As the country has waged war against the pandemic, there’s been another fight raging within the apartment industry—the one to defend net operating income (NOI) from being further ravaged by COVID-19.
Take the perspective of Daniel Tenenbaum, founding principal of Los Angeles-based Pacific Crest Real Estate, which runs $200 million in multifamily assets across Southern California.
“We have been hit simultaneously with a decrease in rent revenues, higher expenses, and higher vacancy,” says Tenenbaum, who also serves on the board of the California Apartment Association. “Our revenues have decreased 12% to 15% per month, primarily driven by higher delinquencies.”
An eviction moratorium means collecting on those delinquencies is harder. To make matters worse, because residents are spending more time at home, they're using more water and electricity, causing utility costs to rise. As residents have spent more time staring at their same four walls, Tenenbaum notes, maintenance requests also have increased, resulting in higher labor expenses. Finally, because fewer people are going to work during the day, when prospects do visit available units, they can't always find parking, a perennial must-have in auto-centric L.A.
“That makes it harder to lease our buildings,” Tenenbaum says.
He's not alone.
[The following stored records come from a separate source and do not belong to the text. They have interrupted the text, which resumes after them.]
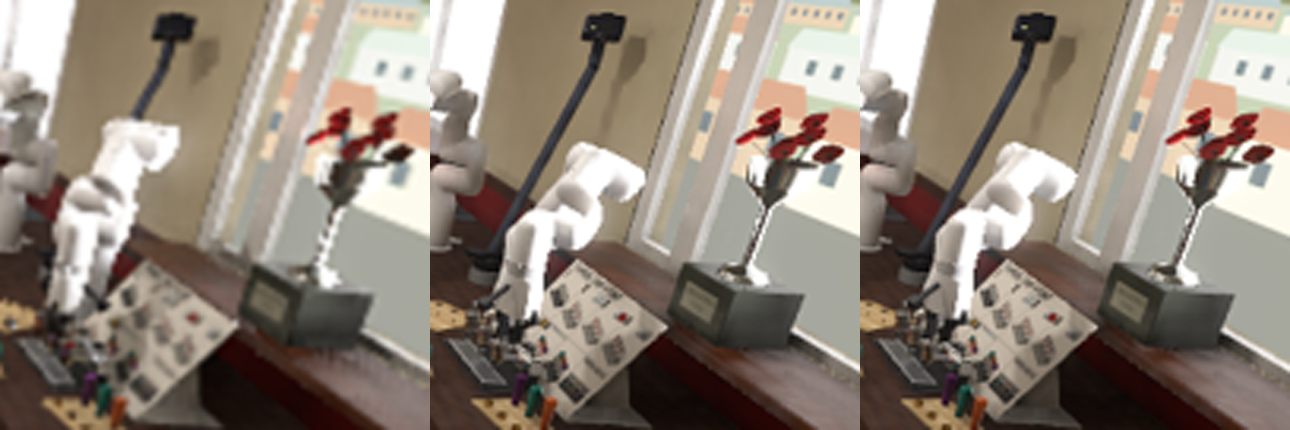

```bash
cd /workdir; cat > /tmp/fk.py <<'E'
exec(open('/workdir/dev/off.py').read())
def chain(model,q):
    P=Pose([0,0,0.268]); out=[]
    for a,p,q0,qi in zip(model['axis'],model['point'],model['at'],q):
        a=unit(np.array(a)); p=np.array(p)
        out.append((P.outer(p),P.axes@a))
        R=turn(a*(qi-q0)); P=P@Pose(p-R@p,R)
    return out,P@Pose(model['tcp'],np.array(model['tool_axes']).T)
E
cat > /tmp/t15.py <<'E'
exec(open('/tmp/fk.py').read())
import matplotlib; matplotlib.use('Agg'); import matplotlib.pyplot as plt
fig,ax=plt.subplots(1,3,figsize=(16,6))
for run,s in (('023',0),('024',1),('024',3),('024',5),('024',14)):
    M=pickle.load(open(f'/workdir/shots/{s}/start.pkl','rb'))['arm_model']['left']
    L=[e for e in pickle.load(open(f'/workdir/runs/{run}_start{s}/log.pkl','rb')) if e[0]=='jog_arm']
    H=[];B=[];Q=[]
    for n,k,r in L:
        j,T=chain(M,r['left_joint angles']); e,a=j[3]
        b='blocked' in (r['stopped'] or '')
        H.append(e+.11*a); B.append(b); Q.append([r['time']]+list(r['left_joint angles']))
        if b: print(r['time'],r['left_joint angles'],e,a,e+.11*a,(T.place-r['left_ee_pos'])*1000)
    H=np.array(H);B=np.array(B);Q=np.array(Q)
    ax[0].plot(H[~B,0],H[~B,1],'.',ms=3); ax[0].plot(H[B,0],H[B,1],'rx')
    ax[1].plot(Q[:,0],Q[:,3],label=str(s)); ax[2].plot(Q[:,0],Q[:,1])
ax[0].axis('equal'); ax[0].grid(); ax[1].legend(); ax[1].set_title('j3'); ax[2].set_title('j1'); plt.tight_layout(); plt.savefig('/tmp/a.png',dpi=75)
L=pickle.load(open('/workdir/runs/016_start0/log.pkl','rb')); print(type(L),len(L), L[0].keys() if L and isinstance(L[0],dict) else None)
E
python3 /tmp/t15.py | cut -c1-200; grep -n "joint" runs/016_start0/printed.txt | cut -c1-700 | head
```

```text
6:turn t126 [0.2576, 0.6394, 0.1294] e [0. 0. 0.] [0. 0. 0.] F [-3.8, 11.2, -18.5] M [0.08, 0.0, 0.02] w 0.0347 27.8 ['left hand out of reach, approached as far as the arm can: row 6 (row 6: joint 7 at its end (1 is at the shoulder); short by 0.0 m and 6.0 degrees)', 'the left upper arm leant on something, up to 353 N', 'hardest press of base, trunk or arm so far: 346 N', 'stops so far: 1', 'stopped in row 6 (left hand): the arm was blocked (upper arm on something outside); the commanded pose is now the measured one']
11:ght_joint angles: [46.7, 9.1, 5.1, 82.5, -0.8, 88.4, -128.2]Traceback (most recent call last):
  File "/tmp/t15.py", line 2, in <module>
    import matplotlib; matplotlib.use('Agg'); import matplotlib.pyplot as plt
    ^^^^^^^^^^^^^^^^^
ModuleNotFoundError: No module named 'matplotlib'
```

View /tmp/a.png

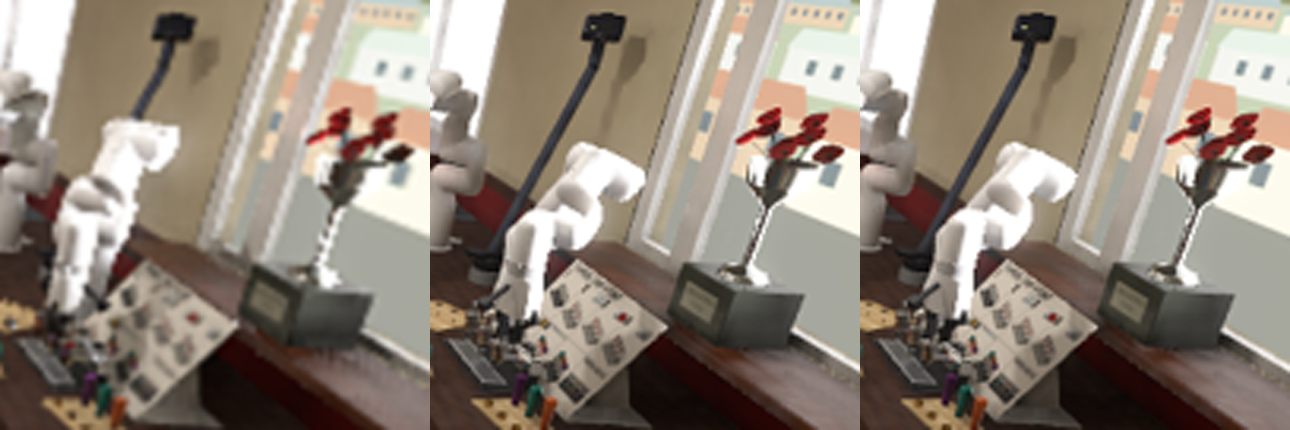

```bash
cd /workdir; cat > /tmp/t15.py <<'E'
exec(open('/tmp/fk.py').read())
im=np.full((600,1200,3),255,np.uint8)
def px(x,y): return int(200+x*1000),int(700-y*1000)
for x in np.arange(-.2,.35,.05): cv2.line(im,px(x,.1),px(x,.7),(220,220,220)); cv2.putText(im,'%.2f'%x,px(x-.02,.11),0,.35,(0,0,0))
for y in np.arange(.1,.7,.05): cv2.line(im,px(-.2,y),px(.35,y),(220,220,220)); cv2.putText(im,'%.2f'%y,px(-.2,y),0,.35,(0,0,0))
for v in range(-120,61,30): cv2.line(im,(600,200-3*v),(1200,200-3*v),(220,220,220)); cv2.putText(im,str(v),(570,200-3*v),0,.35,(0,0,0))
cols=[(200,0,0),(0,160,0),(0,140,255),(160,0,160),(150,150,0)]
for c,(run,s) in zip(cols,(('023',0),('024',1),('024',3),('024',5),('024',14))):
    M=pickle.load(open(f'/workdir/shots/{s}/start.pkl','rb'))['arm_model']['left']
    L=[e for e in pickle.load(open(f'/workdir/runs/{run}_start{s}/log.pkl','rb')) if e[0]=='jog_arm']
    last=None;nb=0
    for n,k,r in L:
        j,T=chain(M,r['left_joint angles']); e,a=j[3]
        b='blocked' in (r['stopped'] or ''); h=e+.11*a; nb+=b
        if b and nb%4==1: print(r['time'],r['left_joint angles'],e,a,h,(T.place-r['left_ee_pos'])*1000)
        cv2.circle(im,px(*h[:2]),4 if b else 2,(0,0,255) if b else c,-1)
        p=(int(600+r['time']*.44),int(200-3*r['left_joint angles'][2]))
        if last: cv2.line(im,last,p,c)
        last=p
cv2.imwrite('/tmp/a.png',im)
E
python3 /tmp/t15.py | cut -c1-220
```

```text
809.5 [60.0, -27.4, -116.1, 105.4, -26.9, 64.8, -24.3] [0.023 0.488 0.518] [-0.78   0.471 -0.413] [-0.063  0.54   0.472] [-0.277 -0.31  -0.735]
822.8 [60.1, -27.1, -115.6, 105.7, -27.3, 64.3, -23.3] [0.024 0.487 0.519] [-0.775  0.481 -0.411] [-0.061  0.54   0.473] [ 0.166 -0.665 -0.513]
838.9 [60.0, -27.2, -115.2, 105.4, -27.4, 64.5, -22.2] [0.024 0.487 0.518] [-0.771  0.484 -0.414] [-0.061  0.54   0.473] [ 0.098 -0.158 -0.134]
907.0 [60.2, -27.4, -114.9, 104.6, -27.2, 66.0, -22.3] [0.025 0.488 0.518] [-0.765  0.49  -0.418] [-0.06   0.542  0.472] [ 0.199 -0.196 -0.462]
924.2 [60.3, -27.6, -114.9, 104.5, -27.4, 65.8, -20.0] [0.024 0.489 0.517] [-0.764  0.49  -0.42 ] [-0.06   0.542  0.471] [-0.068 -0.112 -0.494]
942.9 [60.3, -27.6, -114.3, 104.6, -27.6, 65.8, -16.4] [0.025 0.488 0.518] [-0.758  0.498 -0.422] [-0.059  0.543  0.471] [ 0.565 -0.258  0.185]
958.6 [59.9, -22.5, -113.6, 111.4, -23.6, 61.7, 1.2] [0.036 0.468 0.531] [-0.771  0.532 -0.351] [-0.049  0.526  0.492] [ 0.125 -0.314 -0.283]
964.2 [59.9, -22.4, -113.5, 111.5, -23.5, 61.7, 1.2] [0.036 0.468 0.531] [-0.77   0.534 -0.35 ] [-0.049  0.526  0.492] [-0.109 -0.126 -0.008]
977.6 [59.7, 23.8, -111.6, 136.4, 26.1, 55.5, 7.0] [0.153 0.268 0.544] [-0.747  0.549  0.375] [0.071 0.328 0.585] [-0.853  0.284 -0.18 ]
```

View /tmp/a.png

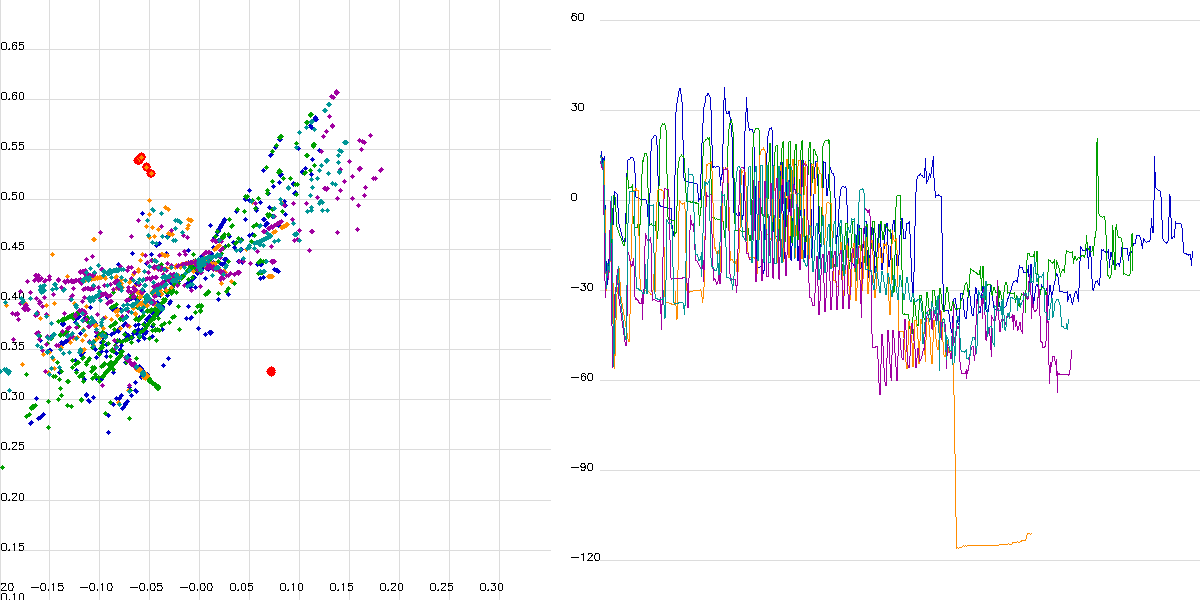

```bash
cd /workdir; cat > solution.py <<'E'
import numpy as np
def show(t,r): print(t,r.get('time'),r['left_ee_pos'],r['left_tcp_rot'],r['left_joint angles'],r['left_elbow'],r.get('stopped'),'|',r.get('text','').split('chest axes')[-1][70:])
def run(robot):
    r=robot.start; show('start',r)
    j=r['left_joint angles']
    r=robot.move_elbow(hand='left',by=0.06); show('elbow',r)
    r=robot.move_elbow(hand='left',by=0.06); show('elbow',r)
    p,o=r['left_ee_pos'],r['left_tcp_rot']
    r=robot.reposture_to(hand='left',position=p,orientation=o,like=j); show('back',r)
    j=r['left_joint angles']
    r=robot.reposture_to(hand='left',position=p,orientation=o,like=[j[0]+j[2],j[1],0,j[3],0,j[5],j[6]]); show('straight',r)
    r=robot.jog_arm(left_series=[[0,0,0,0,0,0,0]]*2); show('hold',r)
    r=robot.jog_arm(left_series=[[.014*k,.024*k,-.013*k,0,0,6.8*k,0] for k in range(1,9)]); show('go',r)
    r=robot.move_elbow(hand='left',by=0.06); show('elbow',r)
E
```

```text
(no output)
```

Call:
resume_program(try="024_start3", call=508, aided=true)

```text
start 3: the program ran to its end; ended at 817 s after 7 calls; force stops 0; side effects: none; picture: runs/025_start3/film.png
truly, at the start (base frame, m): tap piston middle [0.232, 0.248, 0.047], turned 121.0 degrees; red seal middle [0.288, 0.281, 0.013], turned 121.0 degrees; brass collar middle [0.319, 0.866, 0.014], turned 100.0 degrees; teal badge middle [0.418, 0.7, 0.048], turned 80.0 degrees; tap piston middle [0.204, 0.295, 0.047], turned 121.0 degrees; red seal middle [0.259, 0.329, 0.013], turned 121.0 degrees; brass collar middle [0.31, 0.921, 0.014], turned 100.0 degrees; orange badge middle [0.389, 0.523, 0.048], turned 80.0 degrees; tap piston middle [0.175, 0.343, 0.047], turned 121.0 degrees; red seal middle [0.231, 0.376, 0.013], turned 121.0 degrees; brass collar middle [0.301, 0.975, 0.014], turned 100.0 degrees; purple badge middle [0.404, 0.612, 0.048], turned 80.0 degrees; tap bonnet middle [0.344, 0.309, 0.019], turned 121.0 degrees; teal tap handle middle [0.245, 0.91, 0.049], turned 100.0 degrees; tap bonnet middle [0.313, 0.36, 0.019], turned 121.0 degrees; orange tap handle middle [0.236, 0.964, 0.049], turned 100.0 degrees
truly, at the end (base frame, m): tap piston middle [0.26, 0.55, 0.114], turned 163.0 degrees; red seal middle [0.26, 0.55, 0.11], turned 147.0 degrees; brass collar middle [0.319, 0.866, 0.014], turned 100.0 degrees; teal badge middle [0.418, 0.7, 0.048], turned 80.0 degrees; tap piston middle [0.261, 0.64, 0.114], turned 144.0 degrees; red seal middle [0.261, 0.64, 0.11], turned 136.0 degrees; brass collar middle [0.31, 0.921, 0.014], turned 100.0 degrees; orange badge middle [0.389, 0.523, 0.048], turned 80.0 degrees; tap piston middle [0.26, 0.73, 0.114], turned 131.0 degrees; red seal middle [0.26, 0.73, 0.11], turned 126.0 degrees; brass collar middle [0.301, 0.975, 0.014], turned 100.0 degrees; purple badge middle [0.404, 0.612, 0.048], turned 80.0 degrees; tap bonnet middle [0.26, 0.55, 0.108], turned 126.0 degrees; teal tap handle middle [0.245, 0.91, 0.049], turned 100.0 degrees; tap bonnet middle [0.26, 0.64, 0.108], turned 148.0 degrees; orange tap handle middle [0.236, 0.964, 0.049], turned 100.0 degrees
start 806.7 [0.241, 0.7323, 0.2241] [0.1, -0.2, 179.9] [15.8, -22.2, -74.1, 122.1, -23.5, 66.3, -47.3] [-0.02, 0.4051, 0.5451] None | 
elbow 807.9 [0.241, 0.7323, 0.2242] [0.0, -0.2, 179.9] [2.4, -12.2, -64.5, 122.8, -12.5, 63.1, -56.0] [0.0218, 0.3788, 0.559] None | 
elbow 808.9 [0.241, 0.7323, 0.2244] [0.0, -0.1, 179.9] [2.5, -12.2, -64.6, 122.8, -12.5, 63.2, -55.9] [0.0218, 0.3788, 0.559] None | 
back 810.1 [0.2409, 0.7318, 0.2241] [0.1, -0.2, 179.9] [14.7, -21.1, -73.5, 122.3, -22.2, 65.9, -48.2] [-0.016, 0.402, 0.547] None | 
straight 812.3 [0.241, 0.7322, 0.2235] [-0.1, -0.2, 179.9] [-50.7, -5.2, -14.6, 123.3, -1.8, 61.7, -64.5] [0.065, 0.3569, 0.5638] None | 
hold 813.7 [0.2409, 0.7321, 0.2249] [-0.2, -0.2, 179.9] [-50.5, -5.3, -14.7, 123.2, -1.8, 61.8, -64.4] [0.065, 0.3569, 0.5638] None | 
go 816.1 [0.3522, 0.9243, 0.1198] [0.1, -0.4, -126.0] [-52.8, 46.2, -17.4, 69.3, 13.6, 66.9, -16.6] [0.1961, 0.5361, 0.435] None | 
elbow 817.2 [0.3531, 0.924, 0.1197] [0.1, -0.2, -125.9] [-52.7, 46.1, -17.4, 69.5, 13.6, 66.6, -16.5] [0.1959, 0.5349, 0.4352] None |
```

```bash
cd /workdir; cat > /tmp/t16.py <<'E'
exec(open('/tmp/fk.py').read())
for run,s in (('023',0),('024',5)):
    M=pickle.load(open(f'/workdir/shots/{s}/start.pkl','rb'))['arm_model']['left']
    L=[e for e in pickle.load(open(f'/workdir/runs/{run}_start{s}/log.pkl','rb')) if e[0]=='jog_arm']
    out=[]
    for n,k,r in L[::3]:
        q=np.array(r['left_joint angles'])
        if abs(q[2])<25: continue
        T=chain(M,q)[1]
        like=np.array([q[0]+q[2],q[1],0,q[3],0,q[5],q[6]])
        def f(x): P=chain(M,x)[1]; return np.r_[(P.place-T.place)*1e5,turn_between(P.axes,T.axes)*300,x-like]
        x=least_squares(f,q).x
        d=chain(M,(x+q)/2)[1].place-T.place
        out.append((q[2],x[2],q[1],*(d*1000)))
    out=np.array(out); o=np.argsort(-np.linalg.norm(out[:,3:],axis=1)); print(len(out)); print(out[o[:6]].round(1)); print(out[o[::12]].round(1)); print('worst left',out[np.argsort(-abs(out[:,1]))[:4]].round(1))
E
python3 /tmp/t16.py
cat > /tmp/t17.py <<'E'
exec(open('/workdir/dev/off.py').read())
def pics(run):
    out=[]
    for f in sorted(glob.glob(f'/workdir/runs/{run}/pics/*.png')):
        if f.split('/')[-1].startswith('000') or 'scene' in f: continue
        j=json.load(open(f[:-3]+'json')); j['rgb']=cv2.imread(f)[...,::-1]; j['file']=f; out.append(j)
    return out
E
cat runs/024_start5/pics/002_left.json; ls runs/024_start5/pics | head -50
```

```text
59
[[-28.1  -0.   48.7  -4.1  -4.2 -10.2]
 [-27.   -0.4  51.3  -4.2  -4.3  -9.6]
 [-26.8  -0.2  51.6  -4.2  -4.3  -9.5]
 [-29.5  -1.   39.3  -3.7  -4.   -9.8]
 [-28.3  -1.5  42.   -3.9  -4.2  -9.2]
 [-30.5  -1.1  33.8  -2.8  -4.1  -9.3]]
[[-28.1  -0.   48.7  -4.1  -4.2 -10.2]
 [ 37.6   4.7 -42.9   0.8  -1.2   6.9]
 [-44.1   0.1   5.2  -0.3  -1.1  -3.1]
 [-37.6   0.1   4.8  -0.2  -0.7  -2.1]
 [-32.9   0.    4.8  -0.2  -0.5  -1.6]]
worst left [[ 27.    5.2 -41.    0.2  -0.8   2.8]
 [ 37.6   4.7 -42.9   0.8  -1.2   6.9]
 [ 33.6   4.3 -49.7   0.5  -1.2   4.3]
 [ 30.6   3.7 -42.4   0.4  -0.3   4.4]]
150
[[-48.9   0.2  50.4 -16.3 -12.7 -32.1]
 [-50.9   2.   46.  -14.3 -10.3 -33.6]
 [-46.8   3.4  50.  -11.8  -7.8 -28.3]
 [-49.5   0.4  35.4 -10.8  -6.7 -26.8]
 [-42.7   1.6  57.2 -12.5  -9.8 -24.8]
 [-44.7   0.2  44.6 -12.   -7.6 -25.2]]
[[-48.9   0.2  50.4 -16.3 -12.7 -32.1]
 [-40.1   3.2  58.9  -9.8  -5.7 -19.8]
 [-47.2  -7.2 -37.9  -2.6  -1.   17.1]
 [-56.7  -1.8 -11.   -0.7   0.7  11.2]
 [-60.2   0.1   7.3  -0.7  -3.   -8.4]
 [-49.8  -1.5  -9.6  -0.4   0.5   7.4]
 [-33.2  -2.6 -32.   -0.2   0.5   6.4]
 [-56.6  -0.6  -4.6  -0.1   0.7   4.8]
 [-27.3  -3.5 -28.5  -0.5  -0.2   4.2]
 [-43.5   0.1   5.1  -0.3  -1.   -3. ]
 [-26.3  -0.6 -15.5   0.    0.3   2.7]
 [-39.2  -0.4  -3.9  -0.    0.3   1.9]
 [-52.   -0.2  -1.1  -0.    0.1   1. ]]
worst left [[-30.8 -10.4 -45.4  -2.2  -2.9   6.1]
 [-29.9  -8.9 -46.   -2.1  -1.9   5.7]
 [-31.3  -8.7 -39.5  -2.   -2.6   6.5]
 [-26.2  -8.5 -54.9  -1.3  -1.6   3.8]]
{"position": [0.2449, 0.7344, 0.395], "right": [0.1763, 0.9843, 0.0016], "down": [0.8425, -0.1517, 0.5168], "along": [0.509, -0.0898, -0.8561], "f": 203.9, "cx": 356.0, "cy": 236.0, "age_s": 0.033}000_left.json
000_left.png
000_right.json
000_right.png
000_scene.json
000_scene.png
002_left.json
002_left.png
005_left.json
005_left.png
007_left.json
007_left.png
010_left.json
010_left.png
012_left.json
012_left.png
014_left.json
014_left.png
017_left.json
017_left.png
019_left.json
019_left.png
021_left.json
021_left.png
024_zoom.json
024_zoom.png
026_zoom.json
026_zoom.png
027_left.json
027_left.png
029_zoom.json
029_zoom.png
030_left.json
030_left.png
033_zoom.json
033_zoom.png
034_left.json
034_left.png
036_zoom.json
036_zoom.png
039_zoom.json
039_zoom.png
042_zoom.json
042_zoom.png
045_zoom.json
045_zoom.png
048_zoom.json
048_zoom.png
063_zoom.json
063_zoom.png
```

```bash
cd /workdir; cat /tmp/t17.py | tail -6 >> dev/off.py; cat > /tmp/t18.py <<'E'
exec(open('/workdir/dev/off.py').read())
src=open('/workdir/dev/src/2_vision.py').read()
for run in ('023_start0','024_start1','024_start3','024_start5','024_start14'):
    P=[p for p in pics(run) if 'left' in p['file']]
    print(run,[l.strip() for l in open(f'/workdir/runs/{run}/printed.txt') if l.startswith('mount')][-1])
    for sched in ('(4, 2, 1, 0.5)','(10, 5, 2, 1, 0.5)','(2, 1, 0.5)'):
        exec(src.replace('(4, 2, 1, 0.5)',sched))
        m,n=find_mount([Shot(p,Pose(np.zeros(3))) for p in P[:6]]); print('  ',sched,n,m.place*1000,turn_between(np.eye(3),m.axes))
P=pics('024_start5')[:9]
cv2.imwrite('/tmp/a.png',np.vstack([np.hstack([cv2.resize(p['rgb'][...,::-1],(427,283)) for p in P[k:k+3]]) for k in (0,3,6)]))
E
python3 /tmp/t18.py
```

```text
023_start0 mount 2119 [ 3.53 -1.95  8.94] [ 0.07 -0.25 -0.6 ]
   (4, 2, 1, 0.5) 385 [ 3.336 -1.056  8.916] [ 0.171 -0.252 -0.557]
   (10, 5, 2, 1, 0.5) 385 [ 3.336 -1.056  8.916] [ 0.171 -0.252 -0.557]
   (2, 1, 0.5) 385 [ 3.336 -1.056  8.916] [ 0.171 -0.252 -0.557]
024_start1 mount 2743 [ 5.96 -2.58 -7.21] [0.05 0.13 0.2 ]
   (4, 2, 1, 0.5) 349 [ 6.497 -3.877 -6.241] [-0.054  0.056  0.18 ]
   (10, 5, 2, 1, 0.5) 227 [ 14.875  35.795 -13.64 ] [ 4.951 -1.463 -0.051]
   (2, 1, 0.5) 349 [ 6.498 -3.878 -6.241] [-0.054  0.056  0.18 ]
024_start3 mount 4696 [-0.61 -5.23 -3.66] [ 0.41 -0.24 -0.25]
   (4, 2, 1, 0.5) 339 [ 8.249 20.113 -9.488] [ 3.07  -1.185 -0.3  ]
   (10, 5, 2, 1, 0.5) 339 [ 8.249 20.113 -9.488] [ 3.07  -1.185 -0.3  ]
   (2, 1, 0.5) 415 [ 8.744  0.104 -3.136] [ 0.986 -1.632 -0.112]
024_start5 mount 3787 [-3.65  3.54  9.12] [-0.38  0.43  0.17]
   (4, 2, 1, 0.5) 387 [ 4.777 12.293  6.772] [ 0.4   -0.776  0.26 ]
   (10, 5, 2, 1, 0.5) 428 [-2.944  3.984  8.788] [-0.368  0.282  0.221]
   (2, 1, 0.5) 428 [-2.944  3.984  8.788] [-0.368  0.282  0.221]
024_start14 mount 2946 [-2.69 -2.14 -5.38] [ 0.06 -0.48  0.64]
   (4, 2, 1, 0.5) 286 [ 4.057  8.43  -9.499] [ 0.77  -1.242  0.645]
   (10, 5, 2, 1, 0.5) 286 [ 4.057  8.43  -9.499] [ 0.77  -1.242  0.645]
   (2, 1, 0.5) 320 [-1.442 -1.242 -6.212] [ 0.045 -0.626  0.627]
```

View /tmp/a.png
Across the industry, operators say the multifaceted challenges of the pandemic have impacted rent collections, while driving up expenses, resulting in NOI erosion. To combat the trend, industry leaders are using technology to cut costs and gain efficiencies where they can, while getting back to the basics of sound property management to collect every rent dollar they can.
“There are two ways to drive NOI: Increase collected rent and reduce costs,” says Nicholas Silvers, founding partner at New York-based Tavros Holdings, which counts 1,150 units in its portfolio. “We are very actively and aggressively trying to figure out ways to do both at once.”
At Summit, New Jersey-based Lexerd Capital Management, which runs 3,000 units, that two-prong approach entails focusing on income, first.
“We had to look for ways to minimize the NOI gap from pre- to post-pandemic,” says Albert L. Lord III, founder and CEO. “That meant adapting to our new environment and changing the way we collect rent.”
Lexerd moved to contactless and automatic payments through its resident portal, while engaging with a Walk In Payment System that lets residents pay rent at point-of-sale merchants, such as convenience stores, to give residents as many options as possible. Then, Lexerd leveraged revenue management platforms to sustain rents as much as possible during the crisis.
“Price optimization programs have assisted in managing everything from renewals and maximizing rental rates,” Lord says. “Rents have continued to grow even during the pandemic.”
Many operators also have attacked the problem by making sure residents have all the help they need to apply for any available rental assistance programs.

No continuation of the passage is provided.